Charlotte had a thought. “No — I’ve some things.”
“Then why don’t you bring them?”
The girl weighed it. “Would you come to my room?”
“No,” said Mrs. Guy— “bring them tonight to mine.”
So Charlotte, at the evening’s end, after candlesticks had flickered through brown old passages bedward, arrived at her friend’s door with the burden of her aunt’s relics. But she promptly expressed a fear. “Are they too garish?”
When she had poured them out on the sofa Mrs. Guy was but a minute, before the glass, in clapping on the diadem. “Awfully jolly — we can do Ivanhoe!”
“But they’re only glass and tin.”
“Larger than life they are, rather! — which is exactly what’s wanted for tableaux. Our jewels, for historic scenes, don’t tell — the real thing falls short. Rowena must have rubies as big as eggs. Leave them with me,” Mrs. Guy continued — “they’ll inspire me. Goodnight.”
The next morning she was in fact — yet very strangely — inspired. “Yes, I’ll do Rowena. But I don’t, my dear, understand.”
“Understand what?”
Mrs. Guy gave a very lighted stare. “How you come to have such things.”
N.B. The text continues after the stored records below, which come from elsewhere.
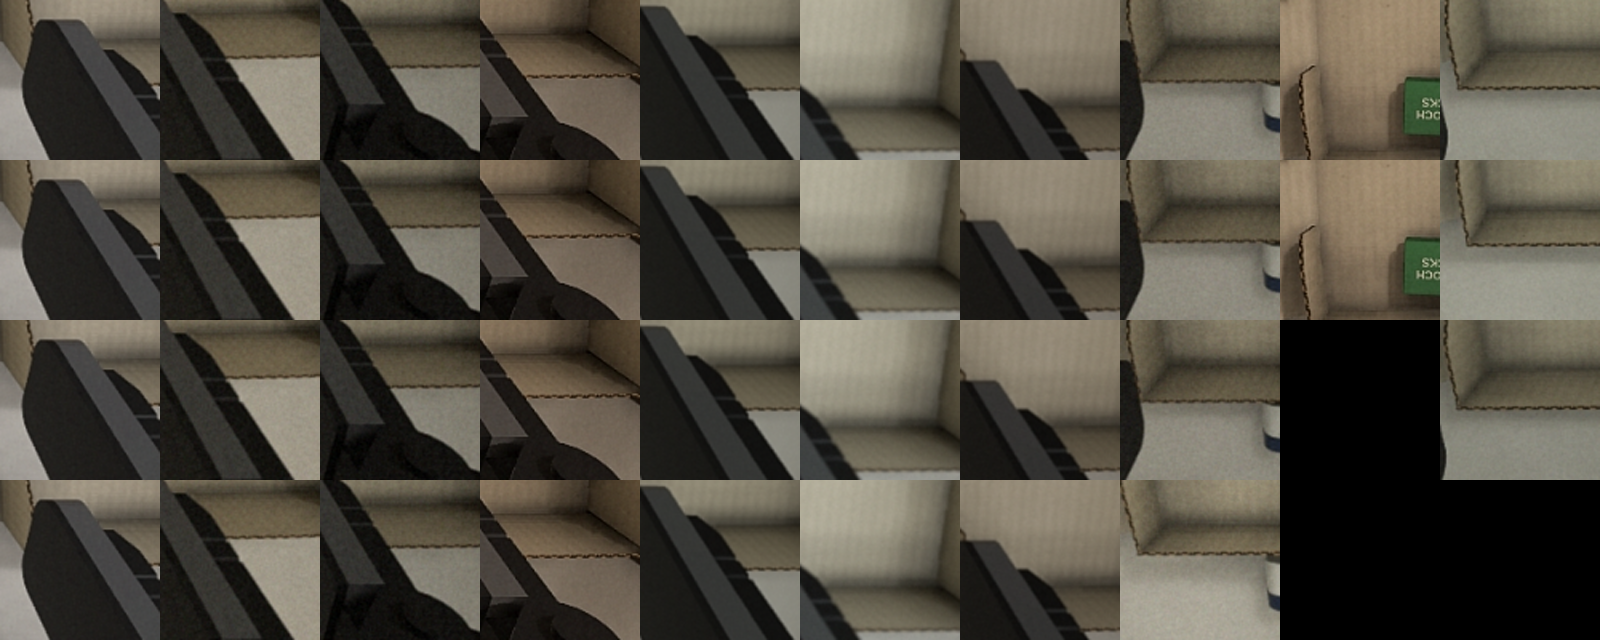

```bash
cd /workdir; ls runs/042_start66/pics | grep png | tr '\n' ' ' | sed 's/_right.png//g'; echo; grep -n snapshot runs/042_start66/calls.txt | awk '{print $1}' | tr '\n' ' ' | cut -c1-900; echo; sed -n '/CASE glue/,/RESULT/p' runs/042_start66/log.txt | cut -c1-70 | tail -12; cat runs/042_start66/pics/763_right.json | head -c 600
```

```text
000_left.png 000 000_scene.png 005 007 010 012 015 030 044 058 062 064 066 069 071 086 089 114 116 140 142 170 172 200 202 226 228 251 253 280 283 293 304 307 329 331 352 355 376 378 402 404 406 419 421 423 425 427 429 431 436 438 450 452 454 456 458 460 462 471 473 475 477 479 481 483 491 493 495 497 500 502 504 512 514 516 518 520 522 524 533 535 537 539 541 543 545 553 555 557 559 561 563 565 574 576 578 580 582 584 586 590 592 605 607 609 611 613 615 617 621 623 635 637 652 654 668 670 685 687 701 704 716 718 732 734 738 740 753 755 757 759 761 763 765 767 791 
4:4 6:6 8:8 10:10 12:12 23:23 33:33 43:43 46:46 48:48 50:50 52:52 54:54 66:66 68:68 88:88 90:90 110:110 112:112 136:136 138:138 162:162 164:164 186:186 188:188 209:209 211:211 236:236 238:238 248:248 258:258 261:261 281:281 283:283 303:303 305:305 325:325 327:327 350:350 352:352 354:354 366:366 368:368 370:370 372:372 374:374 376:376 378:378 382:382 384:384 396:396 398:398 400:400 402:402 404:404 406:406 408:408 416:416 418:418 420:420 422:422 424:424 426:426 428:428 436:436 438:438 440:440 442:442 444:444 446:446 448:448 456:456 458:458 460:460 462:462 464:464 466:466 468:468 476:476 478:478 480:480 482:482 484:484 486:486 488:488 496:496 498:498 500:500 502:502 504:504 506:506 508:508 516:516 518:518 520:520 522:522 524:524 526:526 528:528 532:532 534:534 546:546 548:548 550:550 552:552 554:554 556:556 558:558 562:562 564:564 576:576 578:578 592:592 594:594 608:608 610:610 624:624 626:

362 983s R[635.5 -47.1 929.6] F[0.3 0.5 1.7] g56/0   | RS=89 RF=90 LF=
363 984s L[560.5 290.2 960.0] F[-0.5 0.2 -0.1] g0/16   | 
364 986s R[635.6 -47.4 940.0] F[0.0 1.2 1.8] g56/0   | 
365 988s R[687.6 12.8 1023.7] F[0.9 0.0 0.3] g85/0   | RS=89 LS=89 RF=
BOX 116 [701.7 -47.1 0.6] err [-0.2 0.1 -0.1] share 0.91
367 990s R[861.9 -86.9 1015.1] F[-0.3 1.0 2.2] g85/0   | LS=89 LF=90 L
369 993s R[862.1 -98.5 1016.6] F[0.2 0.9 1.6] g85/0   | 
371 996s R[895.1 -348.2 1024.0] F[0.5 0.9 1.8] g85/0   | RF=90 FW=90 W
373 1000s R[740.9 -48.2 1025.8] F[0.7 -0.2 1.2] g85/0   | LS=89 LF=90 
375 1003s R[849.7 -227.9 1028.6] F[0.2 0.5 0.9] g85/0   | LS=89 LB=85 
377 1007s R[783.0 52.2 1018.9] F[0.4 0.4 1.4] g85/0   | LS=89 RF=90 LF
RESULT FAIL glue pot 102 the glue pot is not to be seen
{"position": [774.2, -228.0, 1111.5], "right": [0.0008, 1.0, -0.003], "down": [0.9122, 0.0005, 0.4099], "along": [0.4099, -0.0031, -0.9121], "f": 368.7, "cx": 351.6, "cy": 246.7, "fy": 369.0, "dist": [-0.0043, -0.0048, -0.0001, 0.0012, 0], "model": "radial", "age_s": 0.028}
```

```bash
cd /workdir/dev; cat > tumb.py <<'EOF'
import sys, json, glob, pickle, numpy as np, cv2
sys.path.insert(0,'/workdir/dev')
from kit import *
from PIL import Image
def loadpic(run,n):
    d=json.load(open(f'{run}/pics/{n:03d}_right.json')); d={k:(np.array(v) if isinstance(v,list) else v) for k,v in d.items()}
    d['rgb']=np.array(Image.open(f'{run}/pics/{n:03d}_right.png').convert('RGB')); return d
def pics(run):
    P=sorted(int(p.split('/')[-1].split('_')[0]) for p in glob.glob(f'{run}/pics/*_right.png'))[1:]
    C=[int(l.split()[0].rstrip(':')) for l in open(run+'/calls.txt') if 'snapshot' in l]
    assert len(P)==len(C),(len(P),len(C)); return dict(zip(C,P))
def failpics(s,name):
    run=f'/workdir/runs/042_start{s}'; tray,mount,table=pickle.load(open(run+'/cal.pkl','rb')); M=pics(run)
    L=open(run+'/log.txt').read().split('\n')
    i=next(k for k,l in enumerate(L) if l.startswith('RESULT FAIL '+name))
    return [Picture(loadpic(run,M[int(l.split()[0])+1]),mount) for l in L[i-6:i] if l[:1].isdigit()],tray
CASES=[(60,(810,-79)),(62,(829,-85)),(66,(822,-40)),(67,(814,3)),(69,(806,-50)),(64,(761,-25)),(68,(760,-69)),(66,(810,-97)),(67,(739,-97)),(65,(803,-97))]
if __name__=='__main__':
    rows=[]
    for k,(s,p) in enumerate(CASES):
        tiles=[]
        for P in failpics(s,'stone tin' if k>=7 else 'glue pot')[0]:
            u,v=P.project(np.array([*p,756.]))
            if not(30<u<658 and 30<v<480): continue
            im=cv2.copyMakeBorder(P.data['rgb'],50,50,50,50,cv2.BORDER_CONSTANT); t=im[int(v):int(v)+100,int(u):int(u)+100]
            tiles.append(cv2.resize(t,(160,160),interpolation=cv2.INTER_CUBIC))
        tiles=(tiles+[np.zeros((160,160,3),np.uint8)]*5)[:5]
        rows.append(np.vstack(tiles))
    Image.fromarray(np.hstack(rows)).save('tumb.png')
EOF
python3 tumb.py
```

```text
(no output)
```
Poor Charlotte smiled. “By inheritance.”
“Family jewels?”
“They belonged to my aunt, who died some months ago. She was on the stage a few years in early life, and these are a part of her trappings.”
“She left them to you?”
“No; my cousin, her stepson, who naturally has no use for them, gave them to me for remembrance of her. She was a dear kind thing, always so nice to me, and I was fond of her.”
Mrs. Guy had listened with frank interest. “But it’s he who must be a dear kind thing!”
Charlotte wondered. “You think so?”
“Is he,” her friend went on, “also ‘always so nice’ to you?”
The girl, at this, face to face there with the brilliant visitor in the deserted breakfast-room, took a deeper sounding. “What is it?”
“Don’t you know?”
Something came over her. “The pearls — ?” But the question fainted on her lips.
“Doesn’t he know?”
Charlotte found herself flushing. “They’re not paste?”
“Haven’t you looked at them?”
She was conscious of two kinds of embarrassment. “You have?”
“Very carefully.”
“And they’re real?”
Mrs. Guy became slightly mystifying and returned for all answer: “Come again, when you’ve done with the children, to my room.”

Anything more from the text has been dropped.